This is a submission for the Agent.ai Challenge: Full-Stack Agent (See Details)
What I Built
In building agents I came across an annoying problem. LLM's are often terrible when it comes to the concept of time. They're often bad at:
- Sorting items by date
- Consistently understanding relative words like Yesterday, Tomorrow, Next week, etc.
- Understanding the concept of what is in the past and what is in the future - date and time wise, it's not going to tell your fortune.
Some LLM's behind the scenes are provided the current date and time in a system prompt. That's great, that doesn't always apply to every LLM though. The understanding of relationships is also interesting and I think the problem is that "Tomorrow" "yesterday" are variables that humans understand as being relative, but would appear in written language of training data that is already "old" or in the past from the current time and date.
Additionally LLM's just like how they're not natively good at math, have a hard time with dates and times because probably because they're basic math. It's likely partially an issue of tokens can be broken up multiple different ways for a date/time and the LLM isn't seeing the actual words and numbers, it's seeing basically id numbers that represent these concepts.
So the strategy is that I take away some of the "math" and give the LLM a little extra understanding of time so that it can work with time the way humans do.
Demo
This agent is fully designed to be used by your agent. All you need to do to use it within your agent builder, click add action, go to "advanced", choose invoke agent. Enter datetime
. 1 optional parameter will appear for setting a time_zone (defaults to UTC if time zone is not provided).
You can go directly to the agent and click the dropdown to see the available time zones, but basically it's all standard time zones. For example for New York you could enter:
America/New York
Set the output variable to something like current_date_and_time
, then when you use an LLM action, you can insert that variable somewhere in your prompt.
That's it! Now ask it to do something it could only do if it understood dates and times and it should perform better.
In order to make trying it easier I built a demo agent that does the above
Ask it questions that would require understanding of date and time such as reordering tasks, use relative words, try asking it what month it will be x months from now, etc, regardless of the LLM model you use it will perform better than without the agent.
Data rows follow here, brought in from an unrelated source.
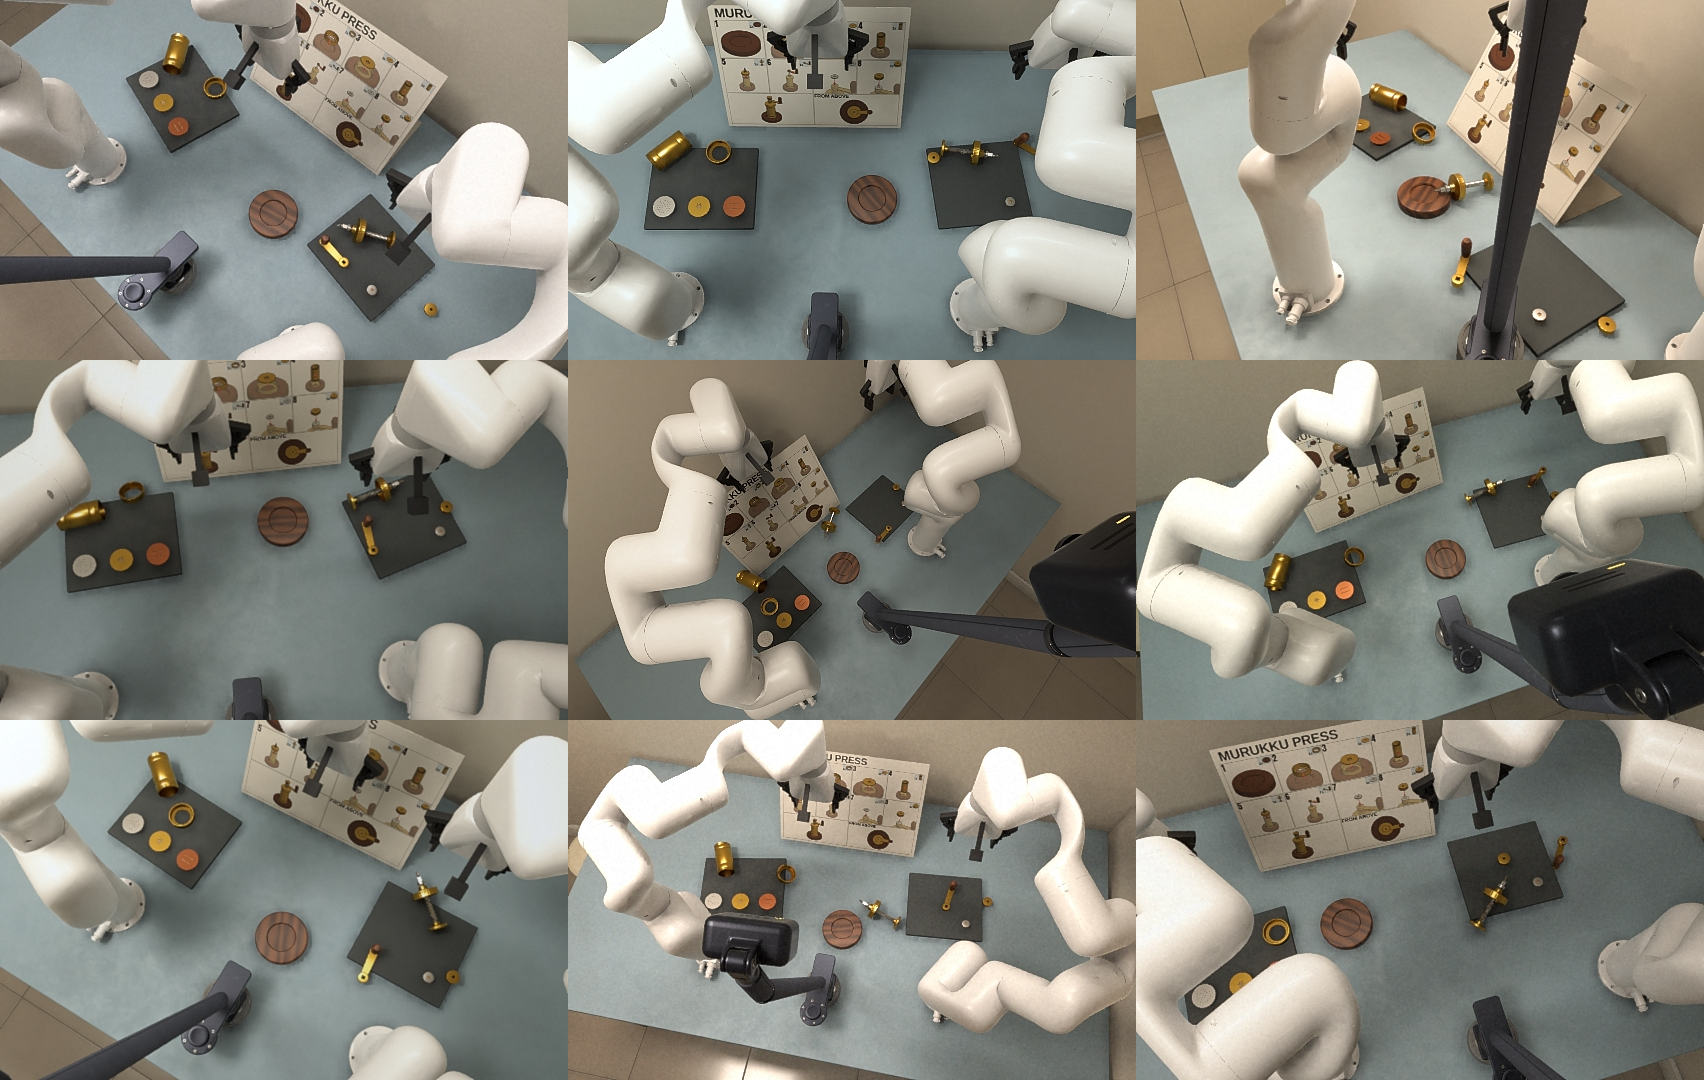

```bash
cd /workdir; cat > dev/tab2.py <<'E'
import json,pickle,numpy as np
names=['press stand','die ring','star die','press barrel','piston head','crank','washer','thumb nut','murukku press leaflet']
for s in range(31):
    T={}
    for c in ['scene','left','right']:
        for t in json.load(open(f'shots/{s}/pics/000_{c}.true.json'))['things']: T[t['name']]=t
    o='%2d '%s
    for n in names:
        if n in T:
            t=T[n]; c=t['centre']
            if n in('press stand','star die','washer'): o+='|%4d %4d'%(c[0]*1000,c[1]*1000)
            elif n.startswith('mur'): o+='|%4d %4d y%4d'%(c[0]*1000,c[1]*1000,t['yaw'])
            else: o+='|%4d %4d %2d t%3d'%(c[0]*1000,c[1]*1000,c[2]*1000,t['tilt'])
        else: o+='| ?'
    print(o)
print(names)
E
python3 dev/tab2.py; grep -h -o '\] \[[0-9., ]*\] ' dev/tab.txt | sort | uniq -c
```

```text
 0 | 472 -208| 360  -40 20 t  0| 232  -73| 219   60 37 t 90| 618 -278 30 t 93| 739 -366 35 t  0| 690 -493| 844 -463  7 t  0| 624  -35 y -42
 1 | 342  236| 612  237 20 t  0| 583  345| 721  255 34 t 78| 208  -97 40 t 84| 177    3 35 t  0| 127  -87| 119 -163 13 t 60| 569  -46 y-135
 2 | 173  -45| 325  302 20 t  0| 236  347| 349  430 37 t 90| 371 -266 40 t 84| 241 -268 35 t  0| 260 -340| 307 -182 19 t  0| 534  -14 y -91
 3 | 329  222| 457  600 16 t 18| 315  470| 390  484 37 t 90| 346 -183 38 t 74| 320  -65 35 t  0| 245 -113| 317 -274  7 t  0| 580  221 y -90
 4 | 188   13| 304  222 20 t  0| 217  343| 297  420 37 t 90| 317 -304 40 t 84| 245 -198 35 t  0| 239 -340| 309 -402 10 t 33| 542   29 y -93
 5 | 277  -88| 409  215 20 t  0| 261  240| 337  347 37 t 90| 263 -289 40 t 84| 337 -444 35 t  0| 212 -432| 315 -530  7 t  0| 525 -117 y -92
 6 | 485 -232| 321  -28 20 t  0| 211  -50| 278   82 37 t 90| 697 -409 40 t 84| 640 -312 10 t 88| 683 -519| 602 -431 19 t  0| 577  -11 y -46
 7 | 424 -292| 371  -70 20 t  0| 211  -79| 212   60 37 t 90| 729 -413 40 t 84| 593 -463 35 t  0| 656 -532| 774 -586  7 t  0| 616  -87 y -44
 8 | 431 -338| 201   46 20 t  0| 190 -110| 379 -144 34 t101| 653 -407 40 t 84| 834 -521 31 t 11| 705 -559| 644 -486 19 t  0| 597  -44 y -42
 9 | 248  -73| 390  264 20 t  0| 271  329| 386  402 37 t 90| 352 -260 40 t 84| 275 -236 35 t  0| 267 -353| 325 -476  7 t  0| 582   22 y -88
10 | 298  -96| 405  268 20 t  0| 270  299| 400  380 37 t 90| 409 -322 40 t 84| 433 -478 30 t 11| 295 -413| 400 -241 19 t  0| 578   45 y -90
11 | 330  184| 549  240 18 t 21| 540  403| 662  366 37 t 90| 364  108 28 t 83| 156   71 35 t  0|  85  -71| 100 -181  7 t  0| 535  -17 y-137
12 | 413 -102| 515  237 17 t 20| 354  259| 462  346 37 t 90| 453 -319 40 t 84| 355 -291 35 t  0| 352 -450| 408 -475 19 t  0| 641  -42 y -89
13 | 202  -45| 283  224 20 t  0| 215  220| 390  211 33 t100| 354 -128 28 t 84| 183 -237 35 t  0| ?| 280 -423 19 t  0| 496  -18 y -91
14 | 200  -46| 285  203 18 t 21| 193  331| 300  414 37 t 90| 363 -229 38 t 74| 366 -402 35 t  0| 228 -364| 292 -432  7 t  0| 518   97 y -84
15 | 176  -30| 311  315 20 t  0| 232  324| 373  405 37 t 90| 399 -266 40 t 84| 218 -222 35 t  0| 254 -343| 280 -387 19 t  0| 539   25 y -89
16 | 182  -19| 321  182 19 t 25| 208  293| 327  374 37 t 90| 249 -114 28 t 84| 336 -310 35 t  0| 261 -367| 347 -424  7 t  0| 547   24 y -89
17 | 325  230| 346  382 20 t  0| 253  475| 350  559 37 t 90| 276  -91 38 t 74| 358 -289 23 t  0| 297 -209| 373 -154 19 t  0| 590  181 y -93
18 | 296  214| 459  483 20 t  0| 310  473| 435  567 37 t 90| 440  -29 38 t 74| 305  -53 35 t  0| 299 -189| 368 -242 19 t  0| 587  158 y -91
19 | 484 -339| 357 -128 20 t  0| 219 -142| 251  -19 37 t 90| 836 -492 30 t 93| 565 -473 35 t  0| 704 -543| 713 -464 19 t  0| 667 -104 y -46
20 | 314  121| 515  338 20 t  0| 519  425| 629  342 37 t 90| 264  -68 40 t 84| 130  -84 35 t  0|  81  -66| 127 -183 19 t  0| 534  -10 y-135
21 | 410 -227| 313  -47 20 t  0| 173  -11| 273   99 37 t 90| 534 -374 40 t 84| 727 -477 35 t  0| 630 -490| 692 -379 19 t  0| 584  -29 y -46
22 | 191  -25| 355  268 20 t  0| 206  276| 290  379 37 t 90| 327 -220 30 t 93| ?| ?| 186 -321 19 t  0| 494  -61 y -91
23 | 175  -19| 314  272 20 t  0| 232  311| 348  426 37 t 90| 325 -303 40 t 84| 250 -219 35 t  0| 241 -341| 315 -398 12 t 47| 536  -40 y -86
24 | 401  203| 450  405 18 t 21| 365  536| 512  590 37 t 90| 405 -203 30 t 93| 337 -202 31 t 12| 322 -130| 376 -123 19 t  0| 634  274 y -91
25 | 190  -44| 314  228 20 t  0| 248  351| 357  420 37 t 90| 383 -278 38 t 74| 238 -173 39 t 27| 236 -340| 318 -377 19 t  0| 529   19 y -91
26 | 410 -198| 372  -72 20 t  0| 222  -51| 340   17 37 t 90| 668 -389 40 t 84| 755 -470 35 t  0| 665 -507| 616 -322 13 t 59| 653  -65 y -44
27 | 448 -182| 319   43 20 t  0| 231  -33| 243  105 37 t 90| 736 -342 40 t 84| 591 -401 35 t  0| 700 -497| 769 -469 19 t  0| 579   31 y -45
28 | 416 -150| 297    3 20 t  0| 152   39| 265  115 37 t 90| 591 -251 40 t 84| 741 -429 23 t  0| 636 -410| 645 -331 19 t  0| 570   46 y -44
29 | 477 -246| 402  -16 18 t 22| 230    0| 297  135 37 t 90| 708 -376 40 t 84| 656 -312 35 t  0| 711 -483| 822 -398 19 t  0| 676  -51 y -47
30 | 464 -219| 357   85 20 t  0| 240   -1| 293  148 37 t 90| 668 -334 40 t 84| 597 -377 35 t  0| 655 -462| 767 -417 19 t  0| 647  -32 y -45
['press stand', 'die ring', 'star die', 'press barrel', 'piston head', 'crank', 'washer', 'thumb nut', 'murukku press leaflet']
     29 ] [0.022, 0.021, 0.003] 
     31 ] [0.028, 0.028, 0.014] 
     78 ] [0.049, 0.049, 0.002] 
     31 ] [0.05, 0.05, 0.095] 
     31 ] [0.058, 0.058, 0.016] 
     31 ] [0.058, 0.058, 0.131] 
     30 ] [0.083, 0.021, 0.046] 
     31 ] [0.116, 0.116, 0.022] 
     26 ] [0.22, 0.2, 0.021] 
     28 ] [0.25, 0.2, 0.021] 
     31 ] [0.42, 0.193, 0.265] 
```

Check out the actual current Date and Time agent
Why does this meet the criteria for full stack
This is a utility for other agents to use. Behind the scenes what this agent does is hits a serverless function to grab the current date and time and provide just enough information to better enable LLM's to properly handle dates and time.
I added this agent entry in-case the fact that it's an agent invoked by my Agent Inspector Agent - would disqualify the Agent Inspector from the Full Stack competition.
Agent.ai Experience
I've enjoyed building on Agent AI, it's a cool tool that is among the pioneers of supporting agents working together.
Top comments (2)
Hi Jon,
It was nice to learn about such an agent being created to cater to this niche use case. However, I would love to hear more about the real-world applications of this model and how we can use it. Also, do other LLMs struggle with solving the same issue?
By the way,
I have created an agent as well and would love to get your feedback on it.
Blog Post: dev.to/sattavatakshat/social-genie...
Agent Link: agent.ai/agent/Social-Genie-Ai-Soc...
I've found that all of the LLM models currently supported by Agent AI experience issues with handling dates and times. Open source models not backed by Google/Meta seem especially prone to issues.
I suspect this may get fixed over time at the API level for LLMs but in the mean time using this agent improves date and time handling.